For most Chinese entrepreneurs nowadays, taking a company they’ve built from scratch public in the U.S. is arguably the greatest career milestone one could dream of. That yearning for a U.S. IPO, whether as a genuine way to raise capital or a mere emblem of success, may help explain why an increasing number of Chinese startups are selling their shares on the NASDAQ or the New York Stock Exchange (NYSE), despite the fact that many of these companies’ actual business is strictly domestic.
Over the past two decades, about 200 Chinese companies have gone public in America, according to The Economist. Last year, the number of IPO filings reached a nine-year high of 33. However, that trend could soon reverse, as the ongoing trade and tech tensions between the U.S. and China lead some financiers to wonder whether Chinese IPOs could be the next target of President Donald Trump or eventually become collateral damage from this bitter political spat.
In an interview with the South China Morning Post last month, former White House chief strategist Steve Bannon claimed that shutting off Chinese companies from the U.S. capital markets is already on the government’s agenda. “The next move we make is to cut off all the IPOs, unwind all the pension funds and insurance companies in the U.S. that provide capital to the Chinese Communist Party,” he said.
In the meantime, Chinese e-commerce giant Alibaba Group, listed on the NYSE since 2014, announced that it was considering a second listing in Hong Kong to raise $20 billion in new funding.
“You probably won’t see another Chinese company filing an IPO in the U.S. any time soon,” said Bill Ford, CEO of New York-based private equity firm General Atlantic, at the Bloomberg Invest New York Conference on Tuesday. General Atlantic specializes in investing in late-stage startups that are considering either going public or other forms of “exits.”
But not everyone agrees with Ford’s gloomy outlook. The U.S. capital market, some argue, is still the ideal destination for fast-growing Chinese companies due to its access to the world’s top-tier investors and regulatory maturity.
“They’re still looking at the U.S. exchanges as the place to get out there and have their story heard by probably the most sophisticated investor base,” Samardh Kumar, global head of Citigroup’s software investment banking practice, said during a panel discussion on day two of Bloomberg Invest.
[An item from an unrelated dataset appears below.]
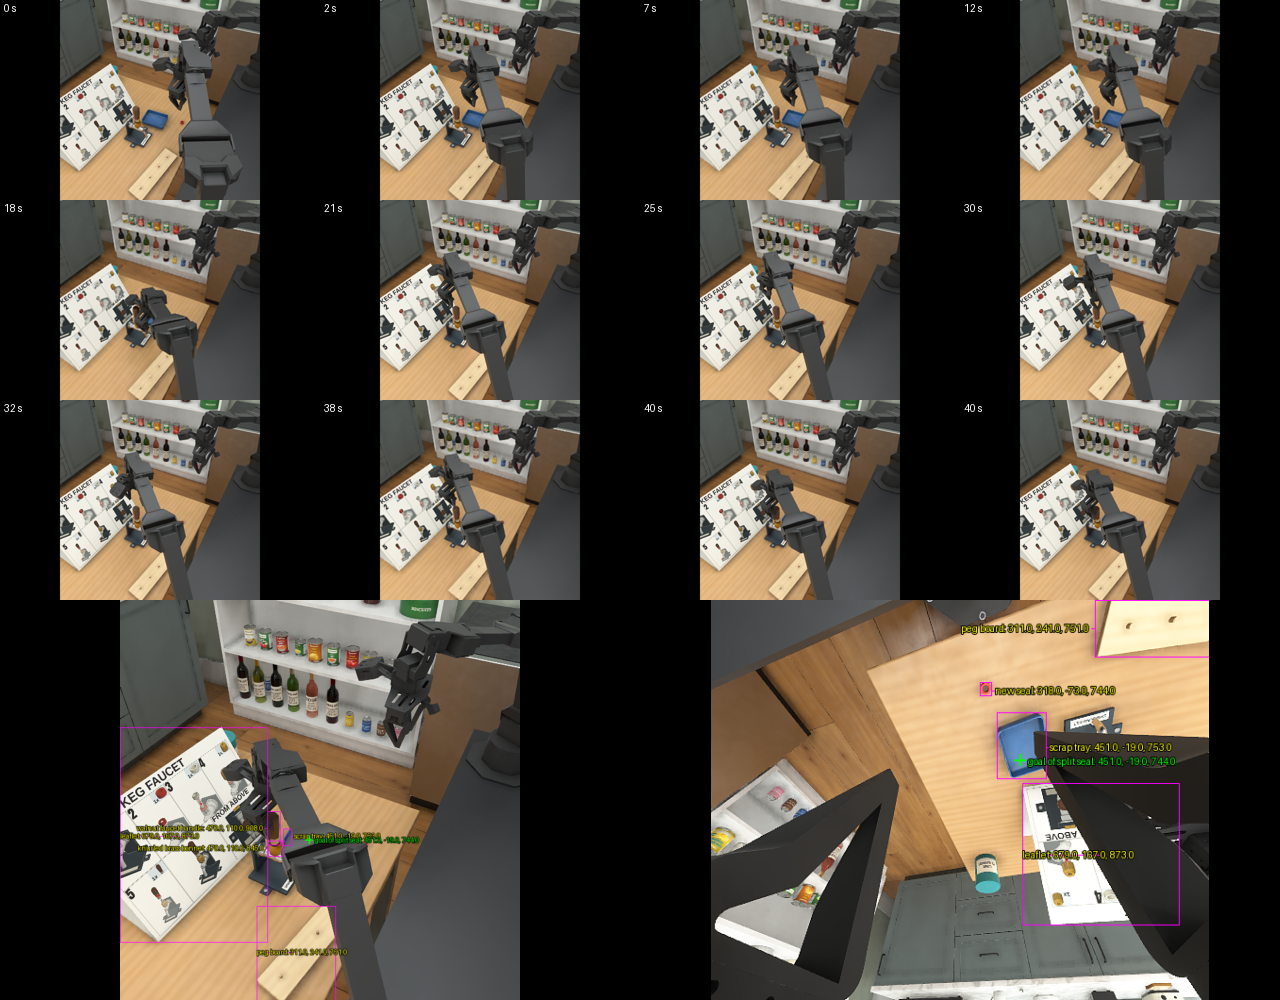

Adding to Kumar’s point, Kristin DeClark, co-head of U.S. equity capital markets at Barclays, predicted that Chinese tech listings would continue to be a big focus in the coming years for global investors, regardless of where companies choose to sell shares.
“Investors can invest across different exchanges, so it doesn’t limit the investor base,” she said. “It doesn’t limit U.S. institutions from investing in a company listed in Hong Kong.”